59. The method of claims 49 to 53, wherein the individual has a tumor characterized by NK and/or CD 8T cells expressing ILT2, optionally wherein the cells have a high level of ILT2 expressed on their surface.

60. A method for stimulating an adaptive immune response in a subject having cancer, optionally a method for stimulating a CD8+ T cell response in a subject having cancer, the method comprising administering to the subject an effective amount of an antibody of any one of claims 1 to 41 or a composition of claim 43.
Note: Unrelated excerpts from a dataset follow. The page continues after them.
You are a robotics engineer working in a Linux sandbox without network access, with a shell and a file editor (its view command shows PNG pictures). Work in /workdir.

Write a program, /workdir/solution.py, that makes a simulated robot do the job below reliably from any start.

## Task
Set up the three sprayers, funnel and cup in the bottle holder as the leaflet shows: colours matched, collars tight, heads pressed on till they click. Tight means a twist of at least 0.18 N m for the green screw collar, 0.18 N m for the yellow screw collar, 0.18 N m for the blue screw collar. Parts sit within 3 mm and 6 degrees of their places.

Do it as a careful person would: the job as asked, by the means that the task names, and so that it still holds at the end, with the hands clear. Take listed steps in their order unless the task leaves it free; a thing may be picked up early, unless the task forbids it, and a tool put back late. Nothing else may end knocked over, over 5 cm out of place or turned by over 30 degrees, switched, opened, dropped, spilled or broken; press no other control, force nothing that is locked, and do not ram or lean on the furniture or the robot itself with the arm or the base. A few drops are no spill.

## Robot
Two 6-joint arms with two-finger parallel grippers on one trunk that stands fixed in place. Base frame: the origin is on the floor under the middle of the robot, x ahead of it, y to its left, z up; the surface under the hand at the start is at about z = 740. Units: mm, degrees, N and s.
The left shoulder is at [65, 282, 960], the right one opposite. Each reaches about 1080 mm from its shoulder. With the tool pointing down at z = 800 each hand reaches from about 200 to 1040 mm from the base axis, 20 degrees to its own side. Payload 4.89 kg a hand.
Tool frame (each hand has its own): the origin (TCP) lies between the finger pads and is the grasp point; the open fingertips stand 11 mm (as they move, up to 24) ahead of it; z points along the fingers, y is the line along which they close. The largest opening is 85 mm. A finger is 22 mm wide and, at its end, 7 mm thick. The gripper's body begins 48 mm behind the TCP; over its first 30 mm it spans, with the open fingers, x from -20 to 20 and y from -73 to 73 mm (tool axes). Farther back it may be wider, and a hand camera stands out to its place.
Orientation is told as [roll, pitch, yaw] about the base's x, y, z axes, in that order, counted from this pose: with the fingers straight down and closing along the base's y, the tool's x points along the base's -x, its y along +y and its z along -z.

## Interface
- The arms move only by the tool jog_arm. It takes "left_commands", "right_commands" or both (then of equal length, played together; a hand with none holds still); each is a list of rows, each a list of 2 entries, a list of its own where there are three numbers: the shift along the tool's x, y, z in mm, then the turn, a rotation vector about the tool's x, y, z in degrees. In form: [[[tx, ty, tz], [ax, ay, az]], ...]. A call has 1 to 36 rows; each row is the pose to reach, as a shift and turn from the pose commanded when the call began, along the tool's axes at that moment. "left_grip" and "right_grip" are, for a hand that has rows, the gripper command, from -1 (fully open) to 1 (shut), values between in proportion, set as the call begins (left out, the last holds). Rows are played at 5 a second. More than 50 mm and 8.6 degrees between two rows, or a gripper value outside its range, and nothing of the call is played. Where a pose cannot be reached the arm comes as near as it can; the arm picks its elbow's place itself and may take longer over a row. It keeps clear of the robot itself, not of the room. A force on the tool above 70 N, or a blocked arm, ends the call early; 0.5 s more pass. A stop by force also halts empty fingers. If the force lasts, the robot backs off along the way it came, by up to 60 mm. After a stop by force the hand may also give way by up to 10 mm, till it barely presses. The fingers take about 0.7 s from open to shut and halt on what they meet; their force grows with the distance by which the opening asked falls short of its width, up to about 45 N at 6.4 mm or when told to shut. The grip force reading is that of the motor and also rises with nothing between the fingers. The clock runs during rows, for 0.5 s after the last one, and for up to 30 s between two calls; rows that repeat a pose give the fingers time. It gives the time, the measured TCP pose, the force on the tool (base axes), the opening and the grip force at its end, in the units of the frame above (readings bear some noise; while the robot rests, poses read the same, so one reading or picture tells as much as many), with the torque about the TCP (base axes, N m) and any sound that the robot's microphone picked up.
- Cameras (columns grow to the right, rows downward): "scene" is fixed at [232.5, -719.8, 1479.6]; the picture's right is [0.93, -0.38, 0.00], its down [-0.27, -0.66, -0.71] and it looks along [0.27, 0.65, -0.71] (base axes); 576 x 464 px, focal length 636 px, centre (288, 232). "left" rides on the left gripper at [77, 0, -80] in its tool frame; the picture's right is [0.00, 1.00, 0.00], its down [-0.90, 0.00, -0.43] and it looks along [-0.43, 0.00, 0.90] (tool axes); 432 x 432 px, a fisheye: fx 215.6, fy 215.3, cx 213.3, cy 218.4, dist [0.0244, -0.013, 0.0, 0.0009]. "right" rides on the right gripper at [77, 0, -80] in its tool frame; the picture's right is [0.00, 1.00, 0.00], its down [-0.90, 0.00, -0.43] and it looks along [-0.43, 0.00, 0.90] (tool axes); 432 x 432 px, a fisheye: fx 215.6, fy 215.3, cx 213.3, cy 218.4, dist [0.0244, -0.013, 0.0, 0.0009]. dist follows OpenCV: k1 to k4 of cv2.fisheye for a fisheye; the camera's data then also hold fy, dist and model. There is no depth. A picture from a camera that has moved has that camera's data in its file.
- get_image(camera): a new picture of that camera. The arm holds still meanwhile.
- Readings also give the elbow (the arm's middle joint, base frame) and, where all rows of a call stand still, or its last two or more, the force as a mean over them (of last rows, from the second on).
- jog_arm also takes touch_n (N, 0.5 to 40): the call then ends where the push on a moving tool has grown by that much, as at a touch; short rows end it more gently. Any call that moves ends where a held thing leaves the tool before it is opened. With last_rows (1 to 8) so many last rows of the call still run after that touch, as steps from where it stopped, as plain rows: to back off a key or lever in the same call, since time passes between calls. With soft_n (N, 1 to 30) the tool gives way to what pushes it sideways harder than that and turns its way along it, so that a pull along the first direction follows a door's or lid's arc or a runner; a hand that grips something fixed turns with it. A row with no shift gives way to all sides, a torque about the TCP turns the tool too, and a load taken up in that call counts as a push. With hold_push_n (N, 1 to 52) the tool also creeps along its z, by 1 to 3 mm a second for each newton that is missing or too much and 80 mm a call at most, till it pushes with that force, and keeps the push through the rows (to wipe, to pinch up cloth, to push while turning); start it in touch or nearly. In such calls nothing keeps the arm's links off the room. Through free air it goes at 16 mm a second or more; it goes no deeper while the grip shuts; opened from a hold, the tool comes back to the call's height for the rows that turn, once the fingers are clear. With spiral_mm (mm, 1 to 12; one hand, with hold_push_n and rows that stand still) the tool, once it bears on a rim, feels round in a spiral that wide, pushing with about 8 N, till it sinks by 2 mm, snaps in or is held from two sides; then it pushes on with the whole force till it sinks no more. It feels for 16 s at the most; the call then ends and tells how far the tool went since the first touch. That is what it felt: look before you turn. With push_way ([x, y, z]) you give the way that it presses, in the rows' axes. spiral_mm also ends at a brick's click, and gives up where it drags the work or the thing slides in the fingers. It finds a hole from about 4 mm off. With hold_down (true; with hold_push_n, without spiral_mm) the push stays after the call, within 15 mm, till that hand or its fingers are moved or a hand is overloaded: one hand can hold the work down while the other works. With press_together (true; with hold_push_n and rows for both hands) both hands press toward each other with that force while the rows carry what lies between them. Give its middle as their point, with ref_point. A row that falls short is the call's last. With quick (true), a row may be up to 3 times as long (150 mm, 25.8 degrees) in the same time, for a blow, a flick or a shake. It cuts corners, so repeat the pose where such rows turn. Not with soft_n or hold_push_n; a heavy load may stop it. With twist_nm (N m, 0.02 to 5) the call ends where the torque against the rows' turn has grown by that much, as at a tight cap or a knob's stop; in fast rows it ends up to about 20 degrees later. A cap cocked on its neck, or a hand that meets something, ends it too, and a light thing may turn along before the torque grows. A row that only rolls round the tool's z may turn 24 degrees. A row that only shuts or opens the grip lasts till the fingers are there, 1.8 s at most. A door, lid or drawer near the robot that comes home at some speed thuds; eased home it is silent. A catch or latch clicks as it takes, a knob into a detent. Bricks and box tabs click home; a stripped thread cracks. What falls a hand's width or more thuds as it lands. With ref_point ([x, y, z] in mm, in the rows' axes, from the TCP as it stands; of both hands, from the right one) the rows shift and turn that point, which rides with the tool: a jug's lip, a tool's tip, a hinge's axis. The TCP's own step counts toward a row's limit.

61. A method for modulating the activity of monocyte derived cells and/or lymphocytes, optionally NK cells and/or CD8+ T cells, in a subject having cancer, the method comprising administering to the subject an effective amount of an antibody of any one of claims 1 to 41 or a composition of claim 43.

62. A method for selecting a subject having a cancer responsive to treatment with the antibody of any one of claims 1 to 41 or the composition of claim 43, the method comprising: determining whether the cancer cells of the subject express HLA-A2 and/or HLA-G, expression of HLA-A2 and/or HLA-G being indicative of a responsive subject; and optionally further administering to a responsive subject an antibody according to any one of claims 1 to 41 or a composition according to claim 43.